Movies

'The Outsider' review: Extensively-plotted, emotionally-layered, and keeps you hooked till the end

HBO's adaptation of the 2018 Stephen King novel is a treat for lovers of slow-burn investigative dramas

It mustn’t be easy to sell the “slow-burn procedural unfolding against the backdrop of a shocking murder in a small town” pitch to a TV audience any more, and so it is no surprise that HBO decided to back “a slow-burn procedural unfolding against the backdrop of a shocking murder in a small town — with a supernatural twist” plot to reel in viewers.

The Outsider is an adaptation of a 2018 Stephen King novel that combines elements of two genres that enjoy red-hot popularity on TV: supernatural fantasy and true crime. There could not be material more ideal for a miniseries, because while the show offers the comfort (discomfort?) of dark investigative dramas, it also throws in bone-chilling scares and several jump-out-of-your-chair moments associated with adaptations of King’s works.

What highly works in The Outsider’s favour is an unusual yet riveting pilot episode, which sets up the shows’ world beautifully. Detective Ralph Anderson (Ben Mendelsohn) is on his way to a baseball game with his fellow officers to arrest high school coach Terry Maitland (Jason Bateman) for the gruesome murder of a young boy. There are multiple witnesses who have offered up damning testimonies, and a mountain of forensic discovery to suggest Maitland is the killer.

A case that seems like a slam dunk, however, takes a turn when overwhelming evidence about Maitland being present in a different town at the time of the murder turns up. Both scenarios — that of Maitland having murdered the kid, and him being nowhere near the child at the time of the death — seem equally likely. Has Maitland concocted the perfect crime? Is there a doppelgänger on the loose? At one point, I even began wondering if there is an alternate timeline being hinted at.

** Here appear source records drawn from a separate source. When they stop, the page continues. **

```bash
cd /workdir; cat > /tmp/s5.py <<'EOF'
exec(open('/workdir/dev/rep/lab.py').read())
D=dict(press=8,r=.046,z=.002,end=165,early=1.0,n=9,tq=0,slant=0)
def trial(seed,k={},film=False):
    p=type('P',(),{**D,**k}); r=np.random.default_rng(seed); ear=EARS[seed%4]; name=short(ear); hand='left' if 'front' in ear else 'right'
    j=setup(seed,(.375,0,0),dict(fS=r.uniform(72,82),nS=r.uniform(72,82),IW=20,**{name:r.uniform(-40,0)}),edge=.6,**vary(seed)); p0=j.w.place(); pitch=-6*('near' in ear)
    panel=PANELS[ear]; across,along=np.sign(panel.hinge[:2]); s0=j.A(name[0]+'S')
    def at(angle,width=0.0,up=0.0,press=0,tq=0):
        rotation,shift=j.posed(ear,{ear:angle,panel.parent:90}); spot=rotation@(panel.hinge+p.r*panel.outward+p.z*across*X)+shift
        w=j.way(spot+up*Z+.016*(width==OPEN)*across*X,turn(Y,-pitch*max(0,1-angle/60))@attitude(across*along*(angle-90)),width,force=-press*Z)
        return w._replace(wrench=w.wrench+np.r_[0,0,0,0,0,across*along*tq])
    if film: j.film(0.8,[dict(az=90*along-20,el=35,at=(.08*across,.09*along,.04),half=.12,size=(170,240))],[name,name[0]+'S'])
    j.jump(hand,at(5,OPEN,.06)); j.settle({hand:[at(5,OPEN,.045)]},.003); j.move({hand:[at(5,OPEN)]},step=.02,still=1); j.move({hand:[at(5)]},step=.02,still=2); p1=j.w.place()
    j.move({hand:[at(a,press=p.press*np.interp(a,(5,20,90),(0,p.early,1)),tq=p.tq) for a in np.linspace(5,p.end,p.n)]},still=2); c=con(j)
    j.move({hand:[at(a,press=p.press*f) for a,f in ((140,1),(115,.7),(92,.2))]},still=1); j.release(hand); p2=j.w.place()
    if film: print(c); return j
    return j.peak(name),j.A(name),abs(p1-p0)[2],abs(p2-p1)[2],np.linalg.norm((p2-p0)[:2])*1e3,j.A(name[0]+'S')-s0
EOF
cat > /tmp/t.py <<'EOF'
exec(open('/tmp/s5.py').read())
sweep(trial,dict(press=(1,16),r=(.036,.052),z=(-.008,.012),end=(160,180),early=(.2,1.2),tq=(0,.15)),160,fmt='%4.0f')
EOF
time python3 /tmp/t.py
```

A lot of this — the crime, the arrest, the conflicting evidence, Maitland’s incarceration, etc — emerges in the first episode itself; an hour packed with enough plot developments to make you wonder what the rest of the show will cover. This is where screenwriter Richard Price (The Night Of, The Wire) excels: the pacing of each episode — and not just the pilot — is exquisite, even as the point of intrigue often seamlessly shifts from one plot-point to another.

And there is a wonderful ensemble to boot. Ever since Mendelsohn broke onto the scene with his marvellous performance on Bloodline, he has been picking up substantial roles in Hollywood movies. But here, he gets to truly dig in and display his wide range as a performer. Bateman plays Maitland with eerie efficiency. Bill Camp, Jeremy Bobb and Mare Winningham are all terrific, and watching all these great actors in the same frame is a real treat. There is also Cynthia Erivo, who only appears in the third episode as a private investigator with a taste for the supernatural — a complete foil to Anderson’s character, who only goes by hard evidence. Their beliefs often clash, making them the perfect duo to play off each other.

The Outsider’s USP, apart from that stellar cast, is that it is a whodunit and a howdunit and a whydunit and even a whatdunit all rolled into one, and it does so without ever turning messy. I did feel that the veil was lifted off its big mystery a bit earlier than desirable, resulting in the show peaking mid-season, but the final act is not disappointing by any stretch of imagination. As far as book adaptations go, it embodies all the qualities of a great novel: it is extensively-plotted, emotionally-layered, and keeps you hooked till the very end.

The Outsider is now streaming on Hotstar.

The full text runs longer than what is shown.